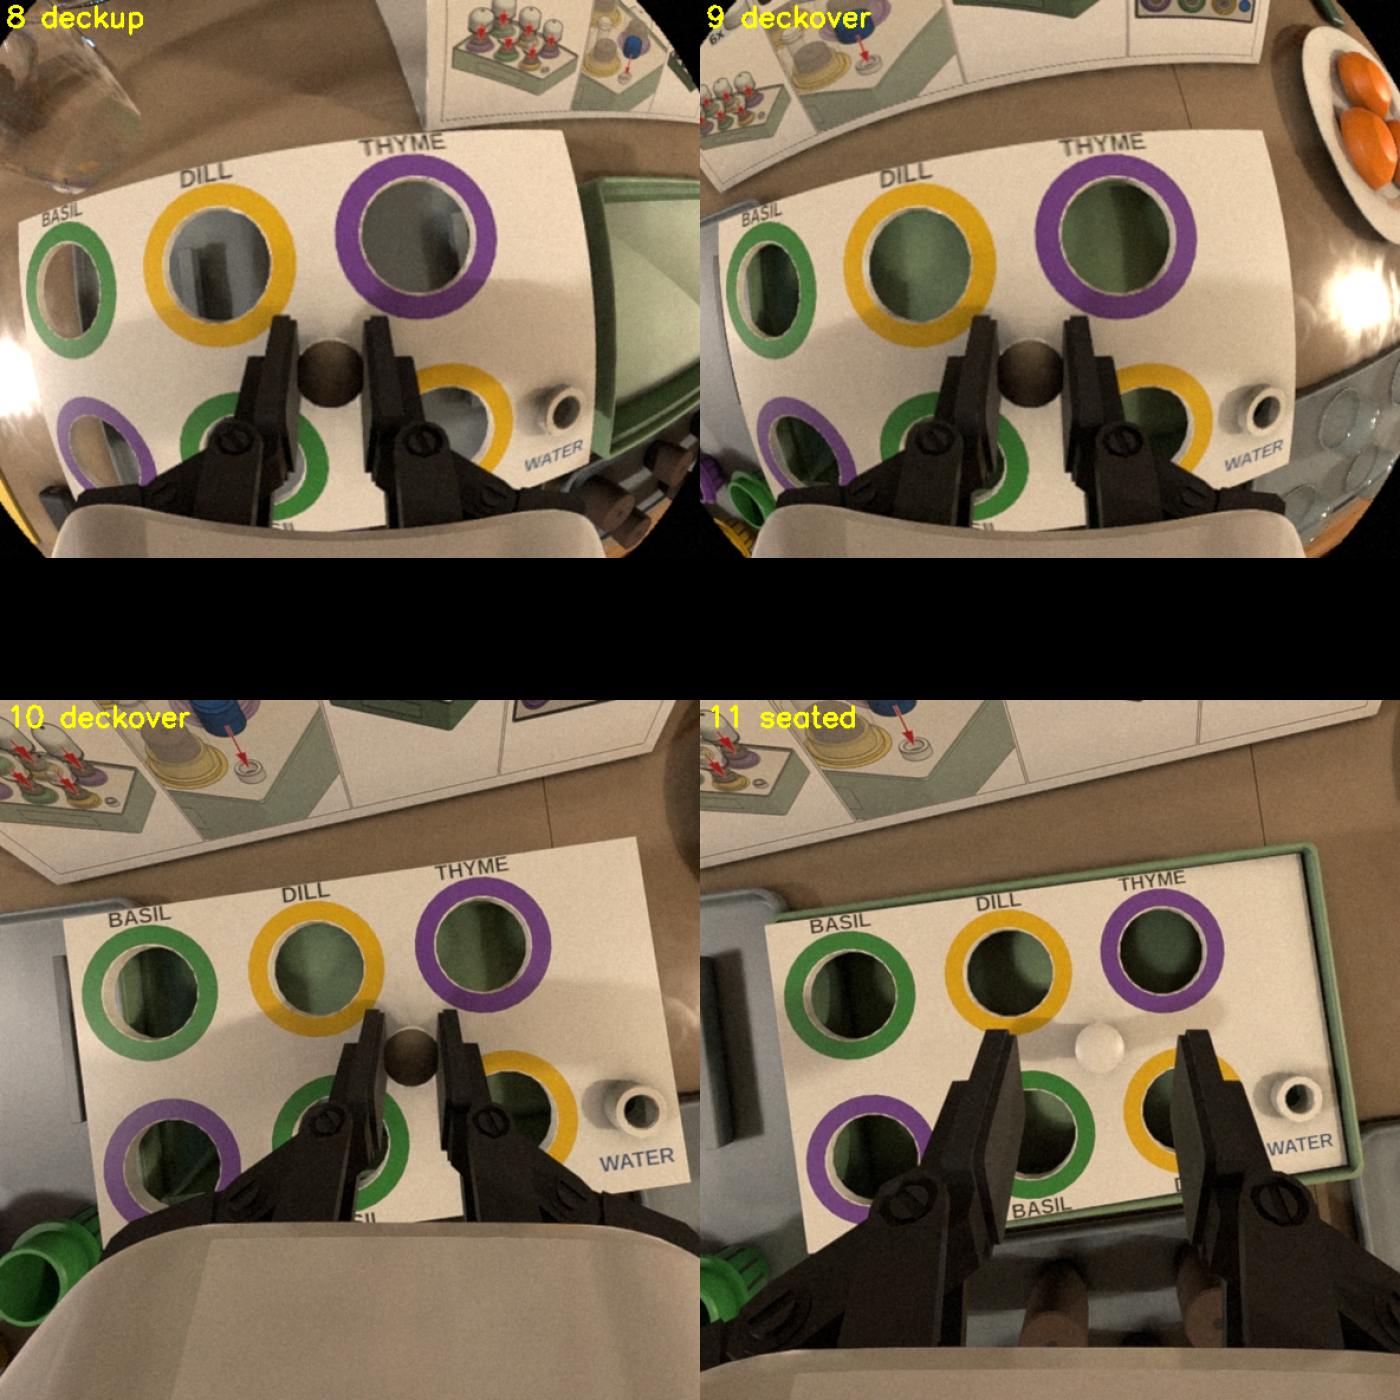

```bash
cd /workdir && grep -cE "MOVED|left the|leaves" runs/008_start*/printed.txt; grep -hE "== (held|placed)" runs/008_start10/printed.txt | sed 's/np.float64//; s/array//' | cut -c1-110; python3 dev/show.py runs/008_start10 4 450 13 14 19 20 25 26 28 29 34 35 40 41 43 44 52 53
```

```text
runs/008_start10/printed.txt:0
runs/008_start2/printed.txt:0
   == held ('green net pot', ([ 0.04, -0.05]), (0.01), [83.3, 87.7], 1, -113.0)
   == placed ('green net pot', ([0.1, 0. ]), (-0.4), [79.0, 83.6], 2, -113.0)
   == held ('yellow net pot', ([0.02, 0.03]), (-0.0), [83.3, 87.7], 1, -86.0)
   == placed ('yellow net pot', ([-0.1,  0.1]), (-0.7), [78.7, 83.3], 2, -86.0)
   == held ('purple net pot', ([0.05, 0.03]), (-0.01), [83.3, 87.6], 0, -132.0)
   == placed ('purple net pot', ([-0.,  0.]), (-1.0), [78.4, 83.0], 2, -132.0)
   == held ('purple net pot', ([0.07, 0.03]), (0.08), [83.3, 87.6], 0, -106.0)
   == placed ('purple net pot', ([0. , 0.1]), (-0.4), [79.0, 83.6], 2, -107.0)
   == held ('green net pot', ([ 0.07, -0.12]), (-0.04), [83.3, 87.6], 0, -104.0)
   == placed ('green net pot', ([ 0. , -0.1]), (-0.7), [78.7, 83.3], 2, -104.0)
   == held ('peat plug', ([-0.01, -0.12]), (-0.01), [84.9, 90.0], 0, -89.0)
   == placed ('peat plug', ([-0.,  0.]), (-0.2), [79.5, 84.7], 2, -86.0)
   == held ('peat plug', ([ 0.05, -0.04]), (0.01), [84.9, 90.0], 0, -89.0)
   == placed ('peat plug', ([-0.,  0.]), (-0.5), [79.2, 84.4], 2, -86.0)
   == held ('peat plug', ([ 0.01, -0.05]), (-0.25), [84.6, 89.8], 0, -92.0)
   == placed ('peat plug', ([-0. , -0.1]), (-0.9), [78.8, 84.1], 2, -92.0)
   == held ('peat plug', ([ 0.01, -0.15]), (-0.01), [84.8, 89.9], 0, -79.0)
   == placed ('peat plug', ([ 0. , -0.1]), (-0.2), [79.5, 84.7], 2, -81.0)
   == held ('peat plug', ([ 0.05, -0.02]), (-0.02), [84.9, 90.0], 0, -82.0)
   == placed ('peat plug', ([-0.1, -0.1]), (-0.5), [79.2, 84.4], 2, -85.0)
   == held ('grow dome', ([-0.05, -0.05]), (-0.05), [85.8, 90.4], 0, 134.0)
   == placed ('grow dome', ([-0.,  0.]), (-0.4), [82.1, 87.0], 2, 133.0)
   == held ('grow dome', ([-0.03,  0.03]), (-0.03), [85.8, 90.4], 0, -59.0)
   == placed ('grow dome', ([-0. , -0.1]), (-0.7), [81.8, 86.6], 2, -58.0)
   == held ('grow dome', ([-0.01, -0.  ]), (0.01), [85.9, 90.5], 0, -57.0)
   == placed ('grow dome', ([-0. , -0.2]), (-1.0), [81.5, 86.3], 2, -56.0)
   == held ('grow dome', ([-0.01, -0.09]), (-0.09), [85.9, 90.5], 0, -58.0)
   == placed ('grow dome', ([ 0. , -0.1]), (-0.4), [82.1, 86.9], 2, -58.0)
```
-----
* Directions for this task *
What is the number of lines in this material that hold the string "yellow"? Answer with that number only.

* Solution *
2